L’Aquila, 42enne a processo per maltrattamenti
Il 42enne aquilano aveva avvicinato e intimorito l’ex compagna e le bimbe, in un momento di svago. Le indagini raccontano un clima di costanti intimidazioni
Non si era fatto alcuno scrupolo della presenza delle figlie gemelle di 10 anni quando, durante le festività pasquali dello scorso anno alle giostre di Paganica, il 42enne aquilano si era avvicinato all’ex compagna e al nuovo partner con atteggiamento provocatorio
Il comportamento del 42enne aquilano aveva spaventato le bambine, tanto da costringere la madre ad allontanarle in fretta.
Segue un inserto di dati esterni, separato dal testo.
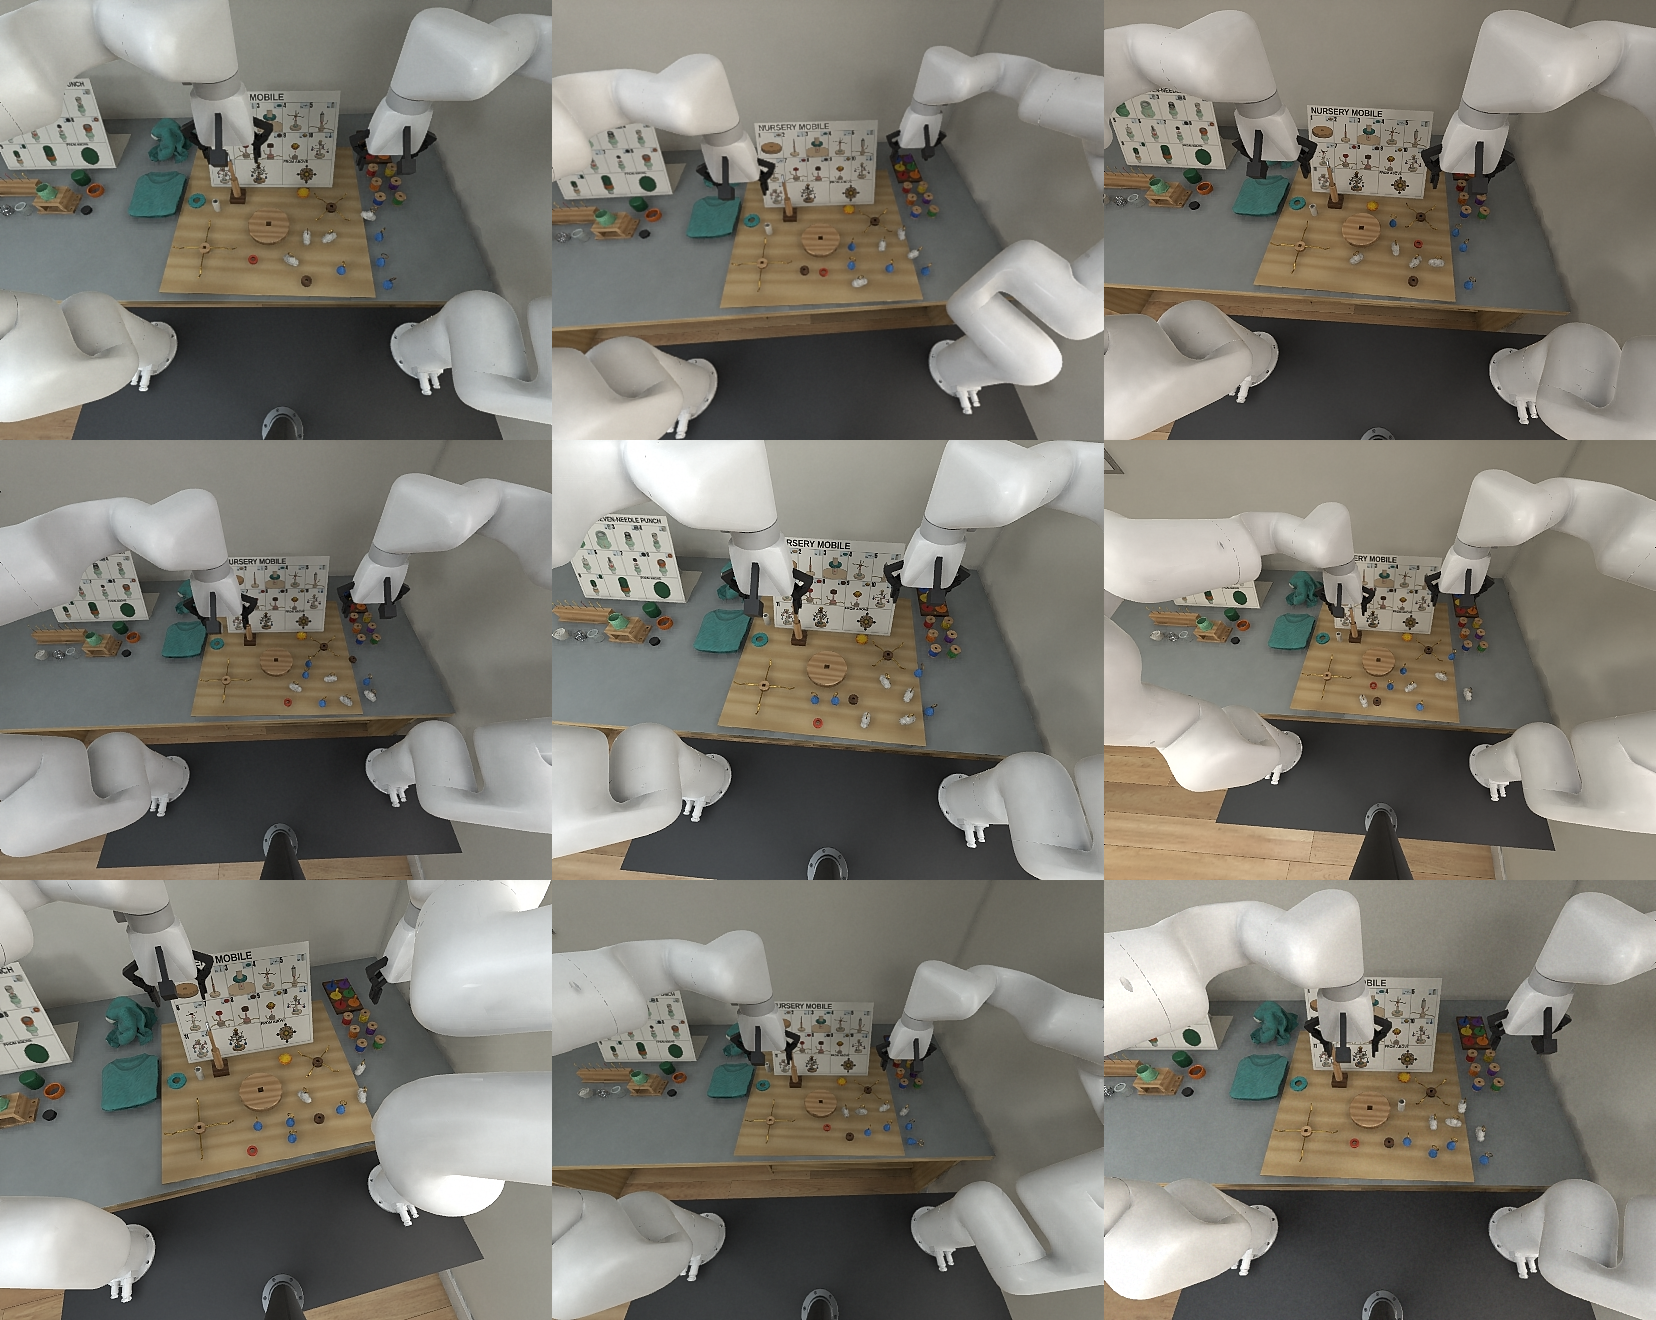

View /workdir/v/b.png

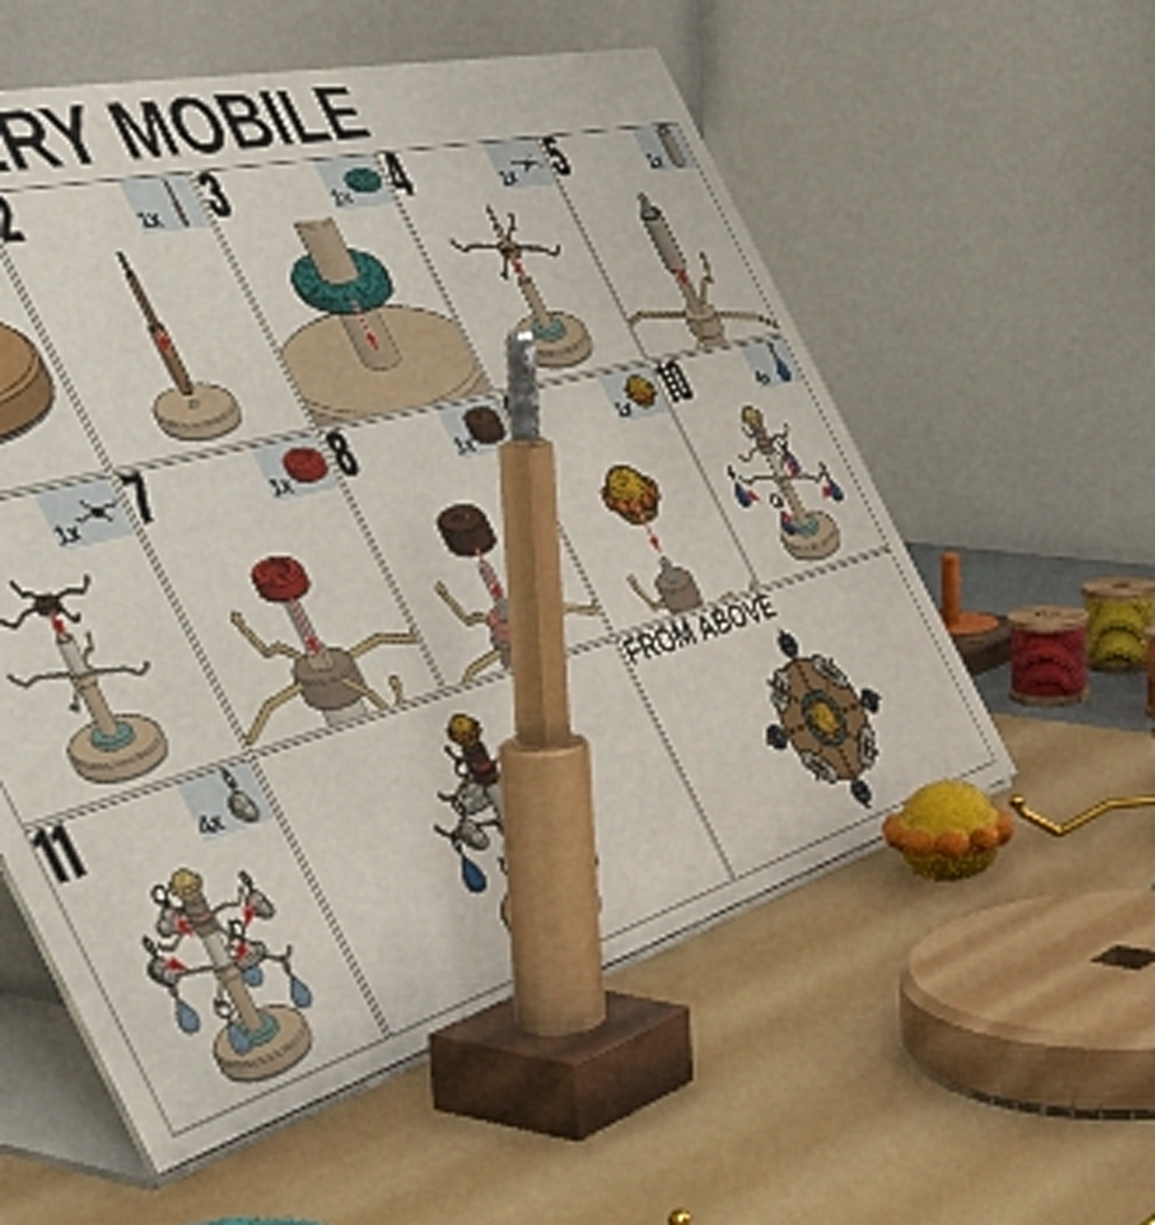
Ora l’uomo dovrà affrontare il processo, fissato per dicembre, con l’accusa di maltrattamenti in famiglia. Secondo quanto ricostruito dalla Sezione Codice Rosso, che riunisce carabinieri e agenti di polizia operativi in procura, l’uomo avrebbe sottoposto la moglie a un lungo periodo di violenze fisiche e psicologiche, iniziato nel 2015 e spesso consumato anche davanti alle figlie. È quanto riporta il quotidiano Il Messaggero.
Gli atti contestati vanno dagli insulti umilianti ai colpi inferti con calci, schiaffi e pugni, fino al lancio di oggetti verso la donna. In più occasioni, l’indagato l’avrebbe privata delle chiavi dell’auto per impedirle di uscire di casa. Le indagini raccontano anche un clima di costante intimidazione: piatti distrutti quando il cibo non era di suo gradimento, minacce di toglierle le bambine , “le vedrai solo in fotografia”, avrebbe detto e la convinzione, ostentata, di potersi permettere costose difese legali.
Secondo la denuncia presentata in procura, la donna sarebbe stata anche costretta più volte a rapporti intimi contro la sua volontà e, in episodi particolarmente violenti, afferrata per i capelli, trascinata a terra o spinta con il volto contro la maniglia del forno.
È stata proprio l’ennesima aggressione, l’ultima di una lunga serie, a convincerla a rivolgersi alla magistratura e a raccontare anni di sofferenze taciute per timore di perdere le figlie. Ora il caso approderà in aula, dove il 42enne dovrà rispondere delle accuse a suo carico.